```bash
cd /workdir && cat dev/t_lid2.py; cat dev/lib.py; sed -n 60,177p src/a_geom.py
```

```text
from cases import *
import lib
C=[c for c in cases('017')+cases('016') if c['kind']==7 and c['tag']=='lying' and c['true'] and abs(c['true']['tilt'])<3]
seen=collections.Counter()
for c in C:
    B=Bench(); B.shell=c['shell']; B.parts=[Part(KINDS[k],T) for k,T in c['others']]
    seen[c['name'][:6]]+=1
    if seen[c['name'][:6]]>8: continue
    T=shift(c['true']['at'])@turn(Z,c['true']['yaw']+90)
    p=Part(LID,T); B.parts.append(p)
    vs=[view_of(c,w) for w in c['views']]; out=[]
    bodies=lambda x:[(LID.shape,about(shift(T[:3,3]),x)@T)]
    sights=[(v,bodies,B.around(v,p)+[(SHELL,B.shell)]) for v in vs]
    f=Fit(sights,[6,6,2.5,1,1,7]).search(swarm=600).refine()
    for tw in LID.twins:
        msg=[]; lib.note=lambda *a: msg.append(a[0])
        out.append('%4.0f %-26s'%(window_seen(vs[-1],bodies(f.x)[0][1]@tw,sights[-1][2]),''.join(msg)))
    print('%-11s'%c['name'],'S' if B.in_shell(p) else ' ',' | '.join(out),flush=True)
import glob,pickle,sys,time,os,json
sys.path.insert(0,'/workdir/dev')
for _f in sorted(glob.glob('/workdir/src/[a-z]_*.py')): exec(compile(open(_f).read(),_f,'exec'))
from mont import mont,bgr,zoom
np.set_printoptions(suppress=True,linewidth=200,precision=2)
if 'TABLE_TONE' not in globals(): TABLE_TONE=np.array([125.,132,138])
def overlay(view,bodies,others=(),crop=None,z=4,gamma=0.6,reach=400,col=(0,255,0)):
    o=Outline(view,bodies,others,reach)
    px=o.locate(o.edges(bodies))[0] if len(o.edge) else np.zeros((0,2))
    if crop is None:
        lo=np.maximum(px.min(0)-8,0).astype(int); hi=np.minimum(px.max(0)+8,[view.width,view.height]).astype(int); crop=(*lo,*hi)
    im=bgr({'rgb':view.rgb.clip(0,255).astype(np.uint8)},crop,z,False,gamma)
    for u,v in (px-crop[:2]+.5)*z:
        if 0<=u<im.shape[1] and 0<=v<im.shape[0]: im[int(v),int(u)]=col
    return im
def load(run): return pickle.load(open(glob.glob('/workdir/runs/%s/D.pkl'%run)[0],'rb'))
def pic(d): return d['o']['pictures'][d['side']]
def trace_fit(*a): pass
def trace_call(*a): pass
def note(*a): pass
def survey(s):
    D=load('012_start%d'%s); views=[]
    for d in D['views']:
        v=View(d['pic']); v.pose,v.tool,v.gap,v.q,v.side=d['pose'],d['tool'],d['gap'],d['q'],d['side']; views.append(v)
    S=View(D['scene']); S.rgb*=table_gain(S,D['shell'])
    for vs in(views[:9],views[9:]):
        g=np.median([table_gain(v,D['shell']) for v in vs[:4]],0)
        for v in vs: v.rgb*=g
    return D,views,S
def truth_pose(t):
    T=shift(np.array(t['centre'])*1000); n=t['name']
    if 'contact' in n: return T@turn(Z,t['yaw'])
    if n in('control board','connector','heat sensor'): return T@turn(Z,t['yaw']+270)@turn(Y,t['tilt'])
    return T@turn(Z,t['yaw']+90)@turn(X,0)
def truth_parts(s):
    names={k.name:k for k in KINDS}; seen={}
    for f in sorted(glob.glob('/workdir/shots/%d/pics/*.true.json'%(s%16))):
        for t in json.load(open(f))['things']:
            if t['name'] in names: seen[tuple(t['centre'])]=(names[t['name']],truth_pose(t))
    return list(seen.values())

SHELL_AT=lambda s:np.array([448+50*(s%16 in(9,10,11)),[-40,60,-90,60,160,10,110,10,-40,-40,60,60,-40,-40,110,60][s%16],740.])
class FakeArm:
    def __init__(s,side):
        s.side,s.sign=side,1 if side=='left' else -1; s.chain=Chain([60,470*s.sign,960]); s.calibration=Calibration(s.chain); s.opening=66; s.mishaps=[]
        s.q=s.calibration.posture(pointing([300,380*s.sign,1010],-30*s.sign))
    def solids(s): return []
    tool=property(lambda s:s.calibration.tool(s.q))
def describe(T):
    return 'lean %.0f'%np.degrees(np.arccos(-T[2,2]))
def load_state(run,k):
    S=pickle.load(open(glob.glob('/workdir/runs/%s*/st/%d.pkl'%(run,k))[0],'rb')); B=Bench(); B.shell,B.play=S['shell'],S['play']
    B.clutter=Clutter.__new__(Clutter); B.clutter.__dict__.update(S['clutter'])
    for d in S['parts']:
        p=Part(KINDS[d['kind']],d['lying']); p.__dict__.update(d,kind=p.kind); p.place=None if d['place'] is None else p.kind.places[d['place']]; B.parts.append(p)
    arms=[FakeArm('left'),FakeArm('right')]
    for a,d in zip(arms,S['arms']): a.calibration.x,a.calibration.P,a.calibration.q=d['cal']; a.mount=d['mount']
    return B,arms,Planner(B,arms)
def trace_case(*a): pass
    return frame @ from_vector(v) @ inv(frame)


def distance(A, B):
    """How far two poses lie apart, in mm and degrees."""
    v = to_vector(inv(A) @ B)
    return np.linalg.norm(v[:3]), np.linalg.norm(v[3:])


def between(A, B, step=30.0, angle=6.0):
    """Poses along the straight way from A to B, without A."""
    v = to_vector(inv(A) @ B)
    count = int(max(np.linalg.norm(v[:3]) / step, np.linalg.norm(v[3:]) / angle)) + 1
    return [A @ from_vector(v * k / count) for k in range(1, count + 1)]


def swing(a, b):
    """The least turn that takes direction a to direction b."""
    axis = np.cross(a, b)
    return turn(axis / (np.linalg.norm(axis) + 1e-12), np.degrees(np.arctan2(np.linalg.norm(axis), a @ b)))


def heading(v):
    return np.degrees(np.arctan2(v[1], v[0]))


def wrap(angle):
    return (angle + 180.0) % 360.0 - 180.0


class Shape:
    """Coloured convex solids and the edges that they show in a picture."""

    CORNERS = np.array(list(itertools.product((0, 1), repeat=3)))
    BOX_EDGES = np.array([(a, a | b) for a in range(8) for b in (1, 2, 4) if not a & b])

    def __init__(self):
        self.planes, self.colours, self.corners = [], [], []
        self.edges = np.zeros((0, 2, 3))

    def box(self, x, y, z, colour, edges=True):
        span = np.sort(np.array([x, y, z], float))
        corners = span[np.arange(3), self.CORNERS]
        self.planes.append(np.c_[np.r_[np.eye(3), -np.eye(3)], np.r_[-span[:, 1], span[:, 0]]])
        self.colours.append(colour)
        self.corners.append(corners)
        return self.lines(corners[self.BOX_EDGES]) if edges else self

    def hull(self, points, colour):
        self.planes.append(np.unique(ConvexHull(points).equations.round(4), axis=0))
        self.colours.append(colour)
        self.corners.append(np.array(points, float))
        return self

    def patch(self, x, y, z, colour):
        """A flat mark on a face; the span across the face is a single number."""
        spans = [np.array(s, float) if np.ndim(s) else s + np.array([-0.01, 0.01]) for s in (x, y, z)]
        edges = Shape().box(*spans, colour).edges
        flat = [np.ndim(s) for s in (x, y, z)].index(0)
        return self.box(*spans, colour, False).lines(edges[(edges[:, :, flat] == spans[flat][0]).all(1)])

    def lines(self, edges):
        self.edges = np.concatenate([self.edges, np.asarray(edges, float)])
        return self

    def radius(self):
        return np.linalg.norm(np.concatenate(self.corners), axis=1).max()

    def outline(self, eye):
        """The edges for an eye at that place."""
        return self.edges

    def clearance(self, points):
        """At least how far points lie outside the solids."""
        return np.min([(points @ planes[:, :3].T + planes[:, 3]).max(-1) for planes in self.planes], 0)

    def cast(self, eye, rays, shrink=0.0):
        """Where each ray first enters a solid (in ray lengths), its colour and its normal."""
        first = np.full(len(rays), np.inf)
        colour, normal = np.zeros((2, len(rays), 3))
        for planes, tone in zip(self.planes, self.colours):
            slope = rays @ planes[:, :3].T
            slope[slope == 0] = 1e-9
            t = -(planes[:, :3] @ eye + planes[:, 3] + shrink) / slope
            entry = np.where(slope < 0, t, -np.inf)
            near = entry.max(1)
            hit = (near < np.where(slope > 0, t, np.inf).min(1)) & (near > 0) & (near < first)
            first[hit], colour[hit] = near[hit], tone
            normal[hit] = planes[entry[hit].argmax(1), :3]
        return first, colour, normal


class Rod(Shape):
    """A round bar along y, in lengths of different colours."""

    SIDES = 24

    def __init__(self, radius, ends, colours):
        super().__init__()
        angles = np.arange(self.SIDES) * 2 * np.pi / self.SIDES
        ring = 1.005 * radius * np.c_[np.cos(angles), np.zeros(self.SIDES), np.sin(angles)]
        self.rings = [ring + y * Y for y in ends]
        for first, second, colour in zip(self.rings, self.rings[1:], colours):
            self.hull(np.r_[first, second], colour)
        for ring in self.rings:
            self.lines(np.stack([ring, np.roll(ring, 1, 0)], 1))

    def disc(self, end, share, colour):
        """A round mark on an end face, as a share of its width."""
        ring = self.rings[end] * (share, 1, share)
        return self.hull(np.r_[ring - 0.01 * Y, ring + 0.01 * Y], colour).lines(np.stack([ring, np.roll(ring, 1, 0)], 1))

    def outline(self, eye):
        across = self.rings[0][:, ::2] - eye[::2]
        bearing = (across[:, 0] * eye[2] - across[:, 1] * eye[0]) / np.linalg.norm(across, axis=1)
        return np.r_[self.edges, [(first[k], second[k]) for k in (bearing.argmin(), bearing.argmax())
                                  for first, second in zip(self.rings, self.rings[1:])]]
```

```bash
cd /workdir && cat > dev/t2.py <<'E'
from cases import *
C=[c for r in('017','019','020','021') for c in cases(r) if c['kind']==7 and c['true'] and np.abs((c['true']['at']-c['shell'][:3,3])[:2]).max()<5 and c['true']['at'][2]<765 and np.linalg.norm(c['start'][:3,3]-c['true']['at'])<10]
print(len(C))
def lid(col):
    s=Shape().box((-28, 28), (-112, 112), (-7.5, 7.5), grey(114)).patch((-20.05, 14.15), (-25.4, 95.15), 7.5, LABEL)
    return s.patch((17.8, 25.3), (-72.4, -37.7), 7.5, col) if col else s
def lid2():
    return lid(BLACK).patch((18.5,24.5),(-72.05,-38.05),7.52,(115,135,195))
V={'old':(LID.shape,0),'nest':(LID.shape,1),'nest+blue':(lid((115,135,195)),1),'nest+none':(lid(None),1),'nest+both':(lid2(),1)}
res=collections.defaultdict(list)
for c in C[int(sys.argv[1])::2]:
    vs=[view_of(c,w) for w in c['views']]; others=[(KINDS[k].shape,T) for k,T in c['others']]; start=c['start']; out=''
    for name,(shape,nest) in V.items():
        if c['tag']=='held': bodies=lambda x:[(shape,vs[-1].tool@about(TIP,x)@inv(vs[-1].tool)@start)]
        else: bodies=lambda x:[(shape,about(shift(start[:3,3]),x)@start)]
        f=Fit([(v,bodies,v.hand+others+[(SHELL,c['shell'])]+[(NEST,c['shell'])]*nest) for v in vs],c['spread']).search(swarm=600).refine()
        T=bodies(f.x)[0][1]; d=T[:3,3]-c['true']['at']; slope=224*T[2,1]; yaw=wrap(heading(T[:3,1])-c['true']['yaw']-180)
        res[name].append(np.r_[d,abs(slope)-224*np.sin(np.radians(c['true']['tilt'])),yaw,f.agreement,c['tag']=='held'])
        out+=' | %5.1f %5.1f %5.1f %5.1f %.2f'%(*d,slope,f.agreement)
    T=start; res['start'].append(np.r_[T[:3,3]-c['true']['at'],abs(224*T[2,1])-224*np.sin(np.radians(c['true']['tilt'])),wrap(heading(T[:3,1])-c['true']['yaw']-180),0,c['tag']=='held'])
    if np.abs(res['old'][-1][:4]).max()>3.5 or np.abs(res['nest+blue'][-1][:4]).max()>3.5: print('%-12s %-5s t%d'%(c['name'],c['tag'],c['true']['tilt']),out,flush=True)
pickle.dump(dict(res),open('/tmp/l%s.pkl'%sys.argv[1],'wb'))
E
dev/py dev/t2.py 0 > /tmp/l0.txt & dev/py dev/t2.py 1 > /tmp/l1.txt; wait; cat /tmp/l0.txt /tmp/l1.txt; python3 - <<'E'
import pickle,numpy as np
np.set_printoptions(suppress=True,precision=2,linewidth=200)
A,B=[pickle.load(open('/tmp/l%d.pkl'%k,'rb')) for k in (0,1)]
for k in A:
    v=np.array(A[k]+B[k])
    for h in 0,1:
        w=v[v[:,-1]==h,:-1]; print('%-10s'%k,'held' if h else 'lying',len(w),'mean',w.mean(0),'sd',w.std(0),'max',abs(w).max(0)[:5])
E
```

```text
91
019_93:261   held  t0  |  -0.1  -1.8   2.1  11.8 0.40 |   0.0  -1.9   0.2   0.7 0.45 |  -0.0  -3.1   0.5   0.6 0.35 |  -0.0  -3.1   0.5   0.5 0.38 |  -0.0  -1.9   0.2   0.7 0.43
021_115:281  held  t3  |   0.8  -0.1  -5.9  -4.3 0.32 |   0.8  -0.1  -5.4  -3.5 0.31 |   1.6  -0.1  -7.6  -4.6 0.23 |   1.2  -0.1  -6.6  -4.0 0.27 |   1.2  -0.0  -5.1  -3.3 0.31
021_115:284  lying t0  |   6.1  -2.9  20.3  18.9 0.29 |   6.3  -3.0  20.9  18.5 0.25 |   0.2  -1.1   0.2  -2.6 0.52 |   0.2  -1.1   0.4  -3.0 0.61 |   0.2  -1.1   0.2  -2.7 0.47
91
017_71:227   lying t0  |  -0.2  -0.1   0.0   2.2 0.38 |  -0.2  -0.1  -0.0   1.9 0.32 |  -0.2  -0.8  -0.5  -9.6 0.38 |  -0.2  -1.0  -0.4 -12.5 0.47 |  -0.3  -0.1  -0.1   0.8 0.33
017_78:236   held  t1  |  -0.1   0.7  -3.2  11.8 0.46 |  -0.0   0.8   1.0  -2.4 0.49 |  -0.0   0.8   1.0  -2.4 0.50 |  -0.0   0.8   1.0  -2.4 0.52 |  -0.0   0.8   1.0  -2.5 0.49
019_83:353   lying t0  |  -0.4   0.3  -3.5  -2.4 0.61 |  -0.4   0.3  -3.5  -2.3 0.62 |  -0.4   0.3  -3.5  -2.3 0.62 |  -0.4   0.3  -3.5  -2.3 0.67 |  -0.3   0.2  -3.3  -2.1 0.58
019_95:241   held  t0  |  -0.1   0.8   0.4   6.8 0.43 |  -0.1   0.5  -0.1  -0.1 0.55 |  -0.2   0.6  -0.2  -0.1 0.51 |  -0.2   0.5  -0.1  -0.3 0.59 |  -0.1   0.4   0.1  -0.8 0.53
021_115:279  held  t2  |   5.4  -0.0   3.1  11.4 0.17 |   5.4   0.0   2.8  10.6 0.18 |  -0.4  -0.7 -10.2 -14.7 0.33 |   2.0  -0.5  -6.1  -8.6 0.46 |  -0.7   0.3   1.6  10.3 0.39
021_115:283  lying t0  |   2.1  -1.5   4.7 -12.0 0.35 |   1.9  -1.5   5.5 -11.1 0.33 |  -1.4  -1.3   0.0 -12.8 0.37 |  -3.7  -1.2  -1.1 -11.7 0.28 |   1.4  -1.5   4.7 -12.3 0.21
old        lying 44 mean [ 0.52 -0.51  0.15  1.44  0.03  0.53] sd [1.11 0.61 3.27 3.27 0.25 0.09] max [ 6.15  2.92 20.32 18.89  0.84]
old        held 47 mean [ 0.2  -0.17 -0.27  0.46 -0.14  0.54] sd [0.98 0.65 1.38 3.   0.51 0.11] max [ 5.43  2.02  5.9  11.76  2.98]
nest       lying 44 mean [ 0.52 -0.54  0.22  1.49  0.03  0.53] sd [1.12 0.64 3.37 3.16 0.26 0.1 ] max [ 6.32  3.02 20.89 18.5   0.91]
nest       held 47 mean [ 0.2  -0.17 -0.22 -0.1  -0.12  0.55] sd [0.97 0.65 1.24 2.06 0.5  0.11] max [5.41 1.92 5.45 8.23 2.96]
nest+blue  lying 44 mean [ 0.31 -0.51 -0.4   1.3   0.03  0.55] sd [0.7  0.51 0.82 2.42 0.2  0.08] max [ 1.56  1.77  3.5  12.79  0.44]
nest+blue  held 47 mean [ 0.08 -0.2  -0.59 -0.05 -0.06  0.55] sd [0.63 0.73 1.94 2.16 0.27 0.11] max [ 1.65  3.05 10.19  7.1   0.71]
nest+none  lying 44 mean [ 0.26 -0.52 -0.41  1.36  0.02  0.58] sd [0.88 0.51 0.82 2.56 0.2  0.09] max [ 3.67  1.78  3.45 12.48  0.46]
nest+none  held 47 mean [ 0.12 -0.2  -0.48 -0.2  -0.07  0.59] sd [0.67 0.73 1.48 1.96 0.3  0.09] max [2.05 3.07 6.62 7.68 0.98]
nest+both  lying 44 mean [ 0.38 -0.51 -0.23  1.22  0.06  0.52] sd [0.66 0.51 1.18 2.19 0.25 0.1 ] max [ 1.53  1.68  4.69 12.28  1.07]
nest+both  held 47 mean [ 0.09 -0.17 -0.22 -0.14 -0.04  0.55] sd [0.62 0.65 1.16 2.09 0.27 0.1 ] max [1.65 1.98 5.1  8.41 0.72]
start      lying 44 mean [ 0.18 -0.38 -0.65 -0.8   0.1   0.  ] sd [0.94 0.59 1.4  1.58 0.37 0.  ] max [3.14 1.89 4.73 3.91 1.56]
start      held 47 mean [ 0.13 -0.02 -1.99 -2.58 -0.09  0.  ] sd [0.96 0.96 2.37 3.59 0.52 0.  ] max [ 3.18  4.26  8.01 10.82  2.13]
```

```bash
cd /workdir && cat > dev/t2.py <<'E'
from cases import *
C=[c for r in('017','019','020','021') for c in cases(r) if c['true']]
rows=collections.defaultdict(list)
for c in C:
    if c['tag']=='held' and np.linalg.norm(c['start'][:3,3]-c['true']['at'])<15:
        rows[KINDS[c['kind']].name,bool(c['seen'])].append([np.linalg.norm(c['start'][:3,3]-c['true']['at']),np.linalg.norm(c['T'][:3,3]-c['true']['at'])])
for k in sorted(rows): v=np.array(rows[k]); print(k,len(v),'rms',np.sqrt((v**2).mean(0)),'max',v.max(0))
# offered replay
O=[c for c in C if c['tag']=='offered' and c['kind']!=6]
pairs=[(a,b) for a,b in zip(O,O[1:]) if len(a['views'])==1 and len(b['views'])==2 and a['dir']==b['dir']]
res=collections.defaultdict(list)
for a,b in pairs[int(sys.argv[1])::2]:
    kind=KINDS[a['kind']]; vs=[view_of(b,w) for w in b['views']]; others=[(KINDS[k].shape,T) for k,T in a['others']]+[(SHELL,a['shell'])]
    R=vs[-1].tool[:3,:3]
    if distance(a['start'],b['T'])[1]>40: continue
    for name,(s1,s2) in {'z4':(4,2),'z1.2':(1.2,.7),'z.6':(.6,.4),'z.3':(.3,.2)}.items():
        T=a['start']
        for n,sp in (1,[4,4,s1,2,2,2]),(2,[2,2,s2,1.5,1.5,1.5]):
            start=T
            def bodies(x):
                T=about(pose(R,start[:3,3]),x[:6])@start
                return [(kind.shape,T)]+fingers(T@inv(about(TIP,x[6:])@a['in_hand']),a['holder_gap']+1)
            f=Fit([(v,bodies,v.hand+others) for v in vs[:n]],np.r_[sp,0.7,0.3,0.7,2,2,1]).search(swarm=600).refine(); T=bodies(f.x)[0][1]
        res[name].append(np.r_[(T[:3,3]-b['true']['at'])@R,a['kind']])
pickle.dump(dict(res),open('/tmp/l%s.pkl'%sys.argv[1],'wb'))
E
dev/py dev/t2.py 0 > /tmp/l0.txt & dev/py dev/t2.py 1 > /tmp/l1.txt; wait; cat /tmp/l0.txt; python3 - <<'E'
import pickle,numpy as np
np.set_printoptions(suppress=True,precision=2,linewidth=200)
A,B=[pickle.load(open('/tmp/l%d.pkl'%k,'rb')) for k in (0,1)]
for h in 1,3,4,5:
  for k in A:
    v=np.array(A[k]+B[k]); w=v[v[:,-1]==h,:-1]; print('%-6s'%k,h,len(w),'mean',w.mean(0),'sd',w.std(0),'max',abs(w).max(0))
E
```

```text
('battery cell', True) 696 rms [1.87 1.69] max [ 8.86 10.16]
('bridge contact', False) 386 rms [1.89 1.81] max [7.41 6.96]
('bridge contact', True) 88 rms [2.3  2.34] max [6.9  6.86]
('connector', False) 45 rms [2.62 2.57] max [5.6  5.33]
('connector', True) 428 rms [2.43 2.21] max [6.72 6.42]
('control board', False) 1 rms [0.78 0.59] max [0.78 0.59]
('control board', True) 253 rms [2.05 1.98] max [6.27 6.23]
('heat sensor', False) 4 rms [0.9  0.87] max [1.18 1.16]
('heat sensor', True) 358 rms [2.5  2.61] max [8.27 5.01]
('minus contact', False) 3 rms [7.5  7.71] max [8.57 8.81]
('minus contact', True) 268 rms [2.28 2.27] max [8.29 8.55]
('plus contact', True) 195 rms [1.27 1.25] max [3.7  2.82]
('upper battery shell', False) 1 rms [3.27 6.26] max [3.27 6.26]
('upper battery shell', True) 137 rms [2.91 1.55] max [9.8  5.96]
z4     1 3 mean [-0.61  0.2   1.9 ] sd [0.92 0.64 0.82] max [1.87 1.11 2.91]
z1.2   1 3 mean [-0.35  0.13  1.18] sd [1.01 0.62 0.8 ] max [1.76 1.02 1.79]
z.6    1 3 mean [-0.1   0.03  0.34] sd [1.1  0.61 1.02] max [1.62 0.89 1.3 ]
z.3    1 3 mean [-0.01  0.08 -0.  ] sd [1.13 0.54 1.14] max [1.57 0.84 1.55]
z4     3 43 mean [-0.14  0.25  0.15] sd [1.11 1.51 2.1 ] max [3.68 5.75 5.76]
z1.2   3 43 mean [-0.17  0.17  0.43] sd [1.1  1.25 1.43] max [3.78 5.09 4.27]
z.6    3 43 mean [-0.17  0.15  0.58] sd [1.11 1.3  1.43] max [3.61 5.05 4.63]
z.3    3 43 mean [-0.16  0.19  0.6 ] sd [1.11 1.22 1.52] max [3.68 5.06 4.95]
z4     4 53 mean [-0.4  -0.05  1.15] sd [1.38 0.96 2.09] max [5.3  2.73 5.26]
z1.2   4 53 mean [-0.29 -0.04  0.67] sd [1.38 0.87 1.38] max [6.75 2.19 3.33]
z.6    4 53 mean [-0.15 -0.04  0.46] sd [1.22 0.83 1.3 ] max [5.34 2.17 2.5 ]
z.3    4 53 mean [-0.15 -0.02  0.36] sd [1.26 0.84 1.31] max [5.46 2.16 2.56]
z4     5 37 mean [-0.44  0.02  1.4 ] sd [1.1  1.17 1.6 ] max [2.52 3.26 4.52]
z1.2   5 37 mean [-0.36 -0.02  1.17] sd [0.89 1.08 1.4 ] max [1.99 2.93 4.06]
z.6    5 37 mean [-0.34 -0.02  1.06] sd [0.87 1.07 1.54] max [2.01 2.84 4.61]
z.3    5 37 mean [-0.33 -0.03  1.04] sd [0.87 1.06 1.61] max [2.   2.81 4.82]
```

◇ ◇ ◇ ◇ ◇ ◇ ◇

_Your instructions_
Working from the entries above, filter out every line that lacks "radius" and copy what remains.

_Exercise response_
    def radius(self):
    def __init__(self, radius, ends, colours):
        ring = 1.005 * radius * np.c_[np.cos(angles), np.zeros(self.SIDES), np.sin(angles)]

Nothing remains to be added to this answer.